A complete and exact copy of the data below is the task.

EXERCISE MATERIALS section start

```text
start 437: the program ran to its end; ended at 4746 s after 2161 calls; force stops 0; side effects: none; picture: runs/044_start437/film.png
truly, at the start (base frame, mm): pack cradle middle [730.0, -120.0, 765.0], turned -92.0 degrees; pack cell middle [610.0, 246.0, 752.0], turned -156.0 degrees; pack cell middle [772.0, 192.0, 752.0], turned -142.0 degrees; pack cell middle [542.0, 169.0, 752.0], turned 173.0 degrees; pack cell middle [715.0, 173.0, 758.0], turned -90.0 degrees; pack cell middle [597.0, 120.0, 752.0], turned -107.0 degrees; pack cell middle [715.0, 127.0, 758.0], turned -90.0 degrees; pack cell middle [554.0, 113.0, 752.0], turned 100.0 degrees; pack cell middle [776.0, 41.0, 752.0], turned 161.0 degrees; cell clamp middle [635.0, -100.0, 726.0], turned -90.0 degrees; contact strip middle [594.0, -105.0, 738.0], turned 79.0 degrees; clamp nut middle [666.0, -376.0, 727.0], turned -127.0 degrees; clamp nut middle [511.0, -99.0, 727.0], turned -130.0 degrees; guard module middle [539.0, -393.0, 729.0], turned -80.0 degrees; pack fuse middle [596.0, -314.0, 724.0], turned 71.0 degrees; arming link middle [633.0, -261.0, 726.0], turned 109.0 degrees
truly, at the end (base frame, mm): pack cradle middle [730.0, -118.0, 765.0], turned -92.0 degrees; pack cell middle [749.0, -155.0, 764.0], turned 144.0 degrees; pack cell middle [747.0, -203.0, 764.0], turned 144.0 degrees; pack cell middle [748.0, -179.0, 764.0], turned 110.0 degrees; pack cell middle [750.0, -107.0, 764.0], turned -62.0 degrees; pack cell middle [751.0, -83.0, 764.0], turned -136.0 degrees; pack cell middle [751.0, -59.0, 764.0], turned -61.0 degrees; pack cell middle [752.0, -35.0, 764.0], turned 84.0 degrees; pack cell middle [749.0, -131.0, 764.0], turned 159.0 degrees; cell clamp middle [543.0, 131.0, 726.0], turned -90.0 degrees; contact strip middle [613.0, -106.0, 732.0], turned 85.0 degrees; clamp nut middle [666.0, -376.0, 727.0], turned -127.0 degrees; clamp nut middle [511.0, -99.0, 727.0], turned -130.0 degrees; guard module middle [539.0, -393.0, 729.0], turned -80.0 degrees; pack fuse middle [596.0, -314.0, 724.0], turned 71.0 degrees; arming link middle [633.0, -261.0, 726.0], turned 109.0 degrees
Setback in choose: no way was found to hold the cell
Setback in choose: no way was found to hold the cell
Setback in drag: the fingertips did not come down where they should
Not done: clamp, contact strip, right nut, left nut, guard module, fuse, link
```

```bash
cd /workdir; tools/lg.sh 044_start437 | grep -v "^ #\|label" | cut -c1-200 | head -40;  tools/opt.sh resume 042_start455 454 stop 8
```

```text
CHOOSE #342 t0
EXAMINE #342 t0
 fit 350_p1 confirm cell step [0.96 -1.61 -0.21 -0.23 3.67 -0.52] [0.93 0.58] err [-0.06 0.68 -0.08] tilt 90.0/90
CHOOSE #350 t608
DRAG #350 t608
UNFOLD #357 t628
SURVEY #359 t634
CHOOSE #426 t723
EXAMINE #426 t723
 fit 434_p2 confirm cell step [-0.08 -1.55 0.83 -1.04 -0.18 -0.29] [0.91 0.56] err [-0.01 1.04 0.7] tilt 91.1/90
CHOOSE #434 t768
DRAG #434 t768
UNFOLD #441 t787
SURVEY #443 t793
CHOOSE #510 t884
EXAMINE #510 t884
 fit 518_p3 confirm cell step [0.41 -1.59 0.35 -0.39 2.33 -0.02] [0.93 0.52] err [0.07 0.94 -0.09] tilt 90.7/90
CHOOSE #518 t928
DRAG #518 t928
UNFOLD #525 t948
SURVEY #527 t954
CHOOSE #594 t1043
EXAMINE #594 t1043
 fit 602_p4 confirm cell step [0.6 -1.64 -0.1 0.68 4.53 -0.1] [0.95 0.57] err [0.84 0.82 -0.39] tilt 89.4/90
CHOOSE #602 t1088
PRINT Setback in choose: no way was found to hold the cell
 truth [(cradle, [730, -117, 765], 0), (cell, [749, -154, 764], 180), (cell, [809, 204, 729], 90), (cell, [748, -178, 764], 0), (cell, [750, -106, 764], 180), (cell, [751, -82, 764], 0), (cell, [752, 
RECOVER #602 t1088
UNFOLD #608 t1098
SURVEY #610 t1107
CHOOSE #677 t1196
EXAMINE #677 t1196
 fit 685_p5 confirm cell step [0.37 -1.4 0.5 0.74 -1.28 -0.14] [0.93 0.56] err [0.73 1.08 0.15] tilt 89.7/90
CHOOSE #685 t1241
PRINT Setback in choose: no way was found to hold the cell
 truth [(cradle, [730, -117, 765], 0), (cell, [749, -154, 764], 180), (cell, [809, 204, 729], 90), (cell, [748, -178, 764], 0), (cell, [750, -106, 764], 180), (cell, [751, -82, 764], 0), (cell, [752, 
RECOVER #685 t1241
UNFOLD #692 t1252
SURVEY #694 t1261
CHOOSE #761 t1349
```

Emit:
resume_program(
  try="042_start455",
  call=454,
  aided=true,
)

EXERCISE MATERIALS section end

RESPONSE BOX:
```text
start 437: the program ran to its end; ended at 4746 s after 2161 calls; force stops 0; side effects: none; picture: runs/044_start437/film.png
truly, at the start (base frame, mm): pack cradle middle [730.0, -120.0, 765.0], turned -92.0 degrees; pack cell middle [610.0, 246.0, 752.0], turned -156.0 degrees; pack cell middle [772.0, 192.0, 752.0], turned -142.0 degrees; pack cell middle [542.0, 169.0, 752.0], turned 173.0 degrees; pack cell middle [715.0, 173.0, 758.0], turned -90.0 degrees; pack cell middle [597.0, 120.0, 752.0], turned -107.0 degrees; pack cell middle [715.0, 127.0, 758.0], turned -90.0 degrees; pack cell middle [554.0, 113.0, 752.0], turned 100.0 degrees; pack cell middle [776.0, 41.0, 752.0], turned 161.0 degrees; cell clamp middle [635.0, -100.0, 726.0], turned -90.0 degrees; contact strip middle [594.0, -105.0, 738.0], turned 79.0 degrees; clamp nut middle [666.0, -376.0, 727.0], turned -127.0 degrees; clamp nut middle [511.0, -99.0, 727.0], turned -130.0 degrees; guard module middle [539.0, -393.0, 729.0], turned -80.0 degrees; pack fuse middle [596.0, -314.0, 724.0], turned 71.0 degrees; arming link middle [633.0, -261.0, 726.0], turned 109.0 degrees
truly, at the end (base frame, mm): pack cradle middle [730.0, -118.0, 765.0], turned -92.0 degrees; pack cell middle [749.0, -155.0, 764.0], turned 144.0 degrees; pack cell middle [747.0, -203.0, 764.0], turned 144.0 degrees; pack cell middle [748.0, -179.0, 764.0], turned 110.0 degrees; pack cell middle [750.0, -107.0, 764.0], turned -62.0 degrees; pack cell middle [751.0, -83.0, 764.0], turned -136.0 degrees; pack cell middle [751.0, -59.0, 764.0], turned -61.0 degrees; pack cell middle [752.0, -35.0, 764.0], turned 84.0 degrees; pack cell middle [749.0, -131.0, 764.0], turned 159.0 degrees; cell clamp middle [543.0, 131.0, 726.0], turned -90.0 degrees; contact strip middle [613.0, -106.0, 732.0], turned 85.0 degrees; clamp nut middle [666.0, -376.0, 727.0], turned -127.0 degrees; clamp nut middle [511.0, -99.0, 727.0], turned -130.0 degrees; guard module middle [539.0, -393.0, 729.0], turned -80.0 degrees; pack fuse middle [596.0, -314.0, 724.0], turned 71.0 degrees; arming link middle [633.0, -261.0, 726.0], turned 109.0 degrees
Setback in choose: no way was found to hold the cell
Setback in choose: no way was found to hold the cell
Setback in drag: the fingertips did not come down where they should
Not done: clamp, contact strip, right nut, left nut, guard module, fuse, link
```

```bash
cd /workdir; tools/lg.sh 044_start437 | grep -v "^ #\|label" | cut -c1-200 | head -40;  tools/opt.sh resume 042_start455 454 stop 8
```

```text
CHOOSE #342 t0
EXAMINE #342 t0
 fit 350_p1 confirm cell step [0.96 -1.61 -0.21 -0.23 3.67 -0.52] [0.93 0.58] err [-0.06 0.68 -0.08] tilt 90.0/90
CHOOSE #350 t608
DRAG #350 t608
UNFOLD #357 t628
SURVEY #359 t634
CHOOSE #426 t723
EXAMINE #426 t723
 fit 434_p2 confirm cell step [-0.08 -1.55 0.83 -1.04 -0.18 -0.29] [0.91 0.56] err [-0.01 1.04 0.7] tilt 91.1/90
CHOOSE #434 t768
DRAG #434 t768
UNFOLD #441 t787
SURVEY #443 t793
CHOOSE #510 t884
EXAMINE #510 t884
 fit 518_p3 confirm cell step [0.41 -1.59 0.35 -0.39 2.33 -0.02] [0.93 0.52] err [0.07 0.94 -0.09] tilt 90.7/90
CHOOSE #518 t928
DRAG #518 t928
UNFOLD #525 t948
SURVEY #527 t954
CHOOSE #594 t1043
EXAMINE #594 t1043
 fit 602_p4 confirm cell step [0.6 -1.64 -0.1 0.68 4.53 -0.1] [0.95 0.57] err [0.84 0.82 -0.39] tilt 89.4/90
CHOOSE #602 t1088
PRINT Setback in choose: no way was found to hold the cell
 truth [(cradle, [730, -117, 765], 0), (cell, [749, -154, 764], 180), (cell, [809, 204, 729], 90), (cell, [748, -178, 764], 0), (cell, [750, -106, 764], 180), (cell, [751, -82, 764], 0), (cell, [752, 
RECOVER #602 t1088
UNFOLD #608 t1098
SURVEY #610 t1107
CHOOSE #677 t1196
EXAMINE #677 t1196
 fit 685_p5 confirm cell step [0.37 -1.4 0.5 0.74 -1.28 -0.14] [0.93 0.56] err [0.73 1.08 0.15] tilt 89.7/90
CHOOSE #685 t1241
PRINT Setback in choose: no way was found to hold the cell
 truth [(cradle, [730, -117, 765], 0), (cell, [749, -154, 764], 180), (cell, [809, 204, 729], 90), (cell, [748, -178, 764], 0), (cell, [750, -106, 764], 180), (cell, [751, -82, 764], 0), (cell, [752, 
RECOVER #685 t1241
UNFOLD #692 t1252
SURVEY #694 t1261
CHOOSE #761 t1349
```

Emit:
resume_program(
  try="042_start455",
  call=454,
  aided=true,
)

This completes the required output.